World's No. 2 personal computer maker Dell on Thursday said it would invest more in India in the coming years to commensurate with the growth of its products here, adding it expects strong demands in this part of the world to continue.
Micheal Dell, CEO of the company said this amidst the company revenue from outside the US during the first quarter surpassing the same from the US for the first time and Brazil, Russia, India and China leading the accelerated growth in emerging countries with 73 per cent increase in shipments and 58 per cent rise in revenue that accounted for almost 9 per cent of Dell's total revenue.
"Indian market is growing.. Our investment in India grew close to 100 per cent. We expect to keep investing in India. We have extensive activity here software development, manufacturing, IT growth.

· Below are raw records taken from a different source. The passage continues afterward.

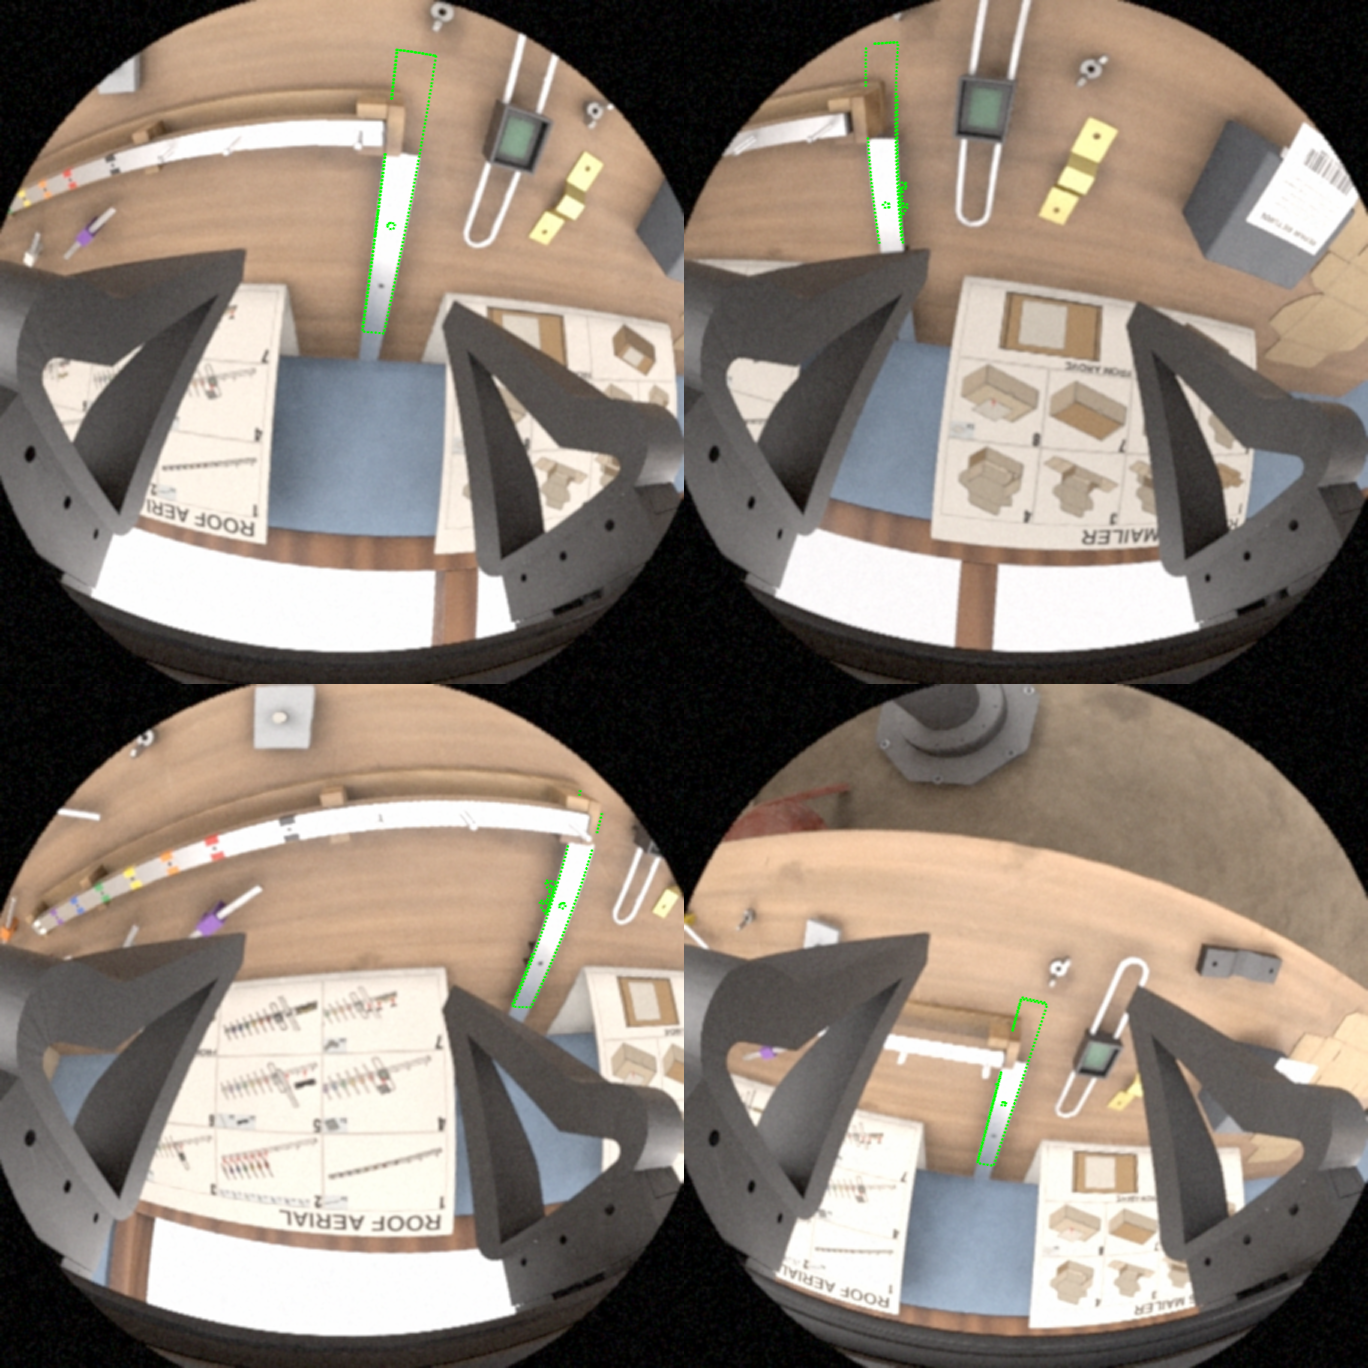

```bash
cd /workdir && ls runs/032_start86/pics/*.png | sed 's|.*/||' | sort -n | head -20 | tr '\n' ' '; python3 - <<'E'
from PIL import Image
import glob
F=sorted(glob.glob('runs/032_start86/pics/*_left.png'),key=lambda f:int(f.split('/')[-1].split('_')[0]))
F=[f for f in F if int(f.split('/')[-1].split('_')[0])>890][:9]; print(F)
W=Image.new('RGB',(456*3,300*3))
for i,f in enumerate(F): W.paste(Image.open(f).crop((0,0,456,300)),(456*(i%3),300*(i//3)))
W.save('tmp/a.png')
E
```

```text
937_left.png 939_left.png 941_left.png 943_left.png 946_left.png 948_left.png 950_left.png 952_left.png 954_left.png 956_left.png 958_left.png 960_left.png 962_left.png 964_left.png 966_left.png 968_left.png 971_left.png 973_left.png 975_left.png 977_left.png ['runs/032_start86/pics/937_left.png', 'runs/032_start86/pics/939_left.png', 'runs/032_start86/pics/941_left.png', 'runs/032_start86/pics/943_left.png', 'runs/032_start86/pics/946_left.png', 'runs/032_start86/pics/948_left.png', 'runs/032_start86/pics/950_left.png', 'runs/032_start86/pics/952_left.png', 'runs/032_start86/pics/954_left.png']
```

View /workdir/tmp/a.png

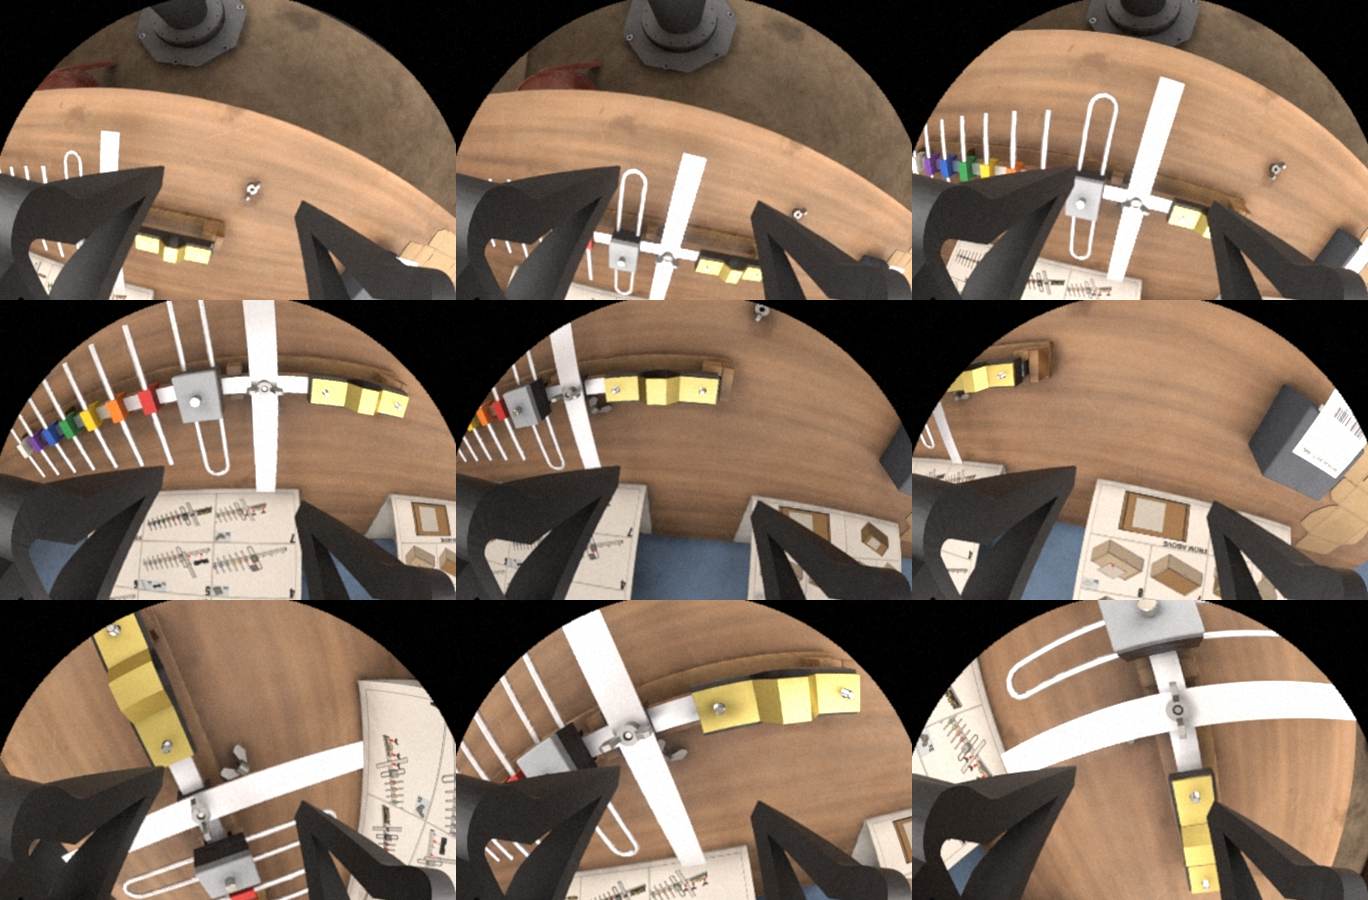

"For the last 7-8 years, our business and workforce in India grew tremendously. We expect the growth to continue so also the investment to commensurate with the growth," Dell told the visiting Asia Pacific media here.
He did not give any specific figures on the investment or expected growth numbers. Even as Dell is cutting down workforce globally on its path to post higher profit, the company is unlikely to undertake such measures in India and China where it is seeing strong growth to boost its topline.
Dell, which lost the number one PC maker slot to arch-rival HP last year, is focusing on the markets like China and India to drive the growth. The company expects out of the next billion going to be connected to the web, most of it would come from Asia. Therefore the demand (for PCs) is going to increase in Asia.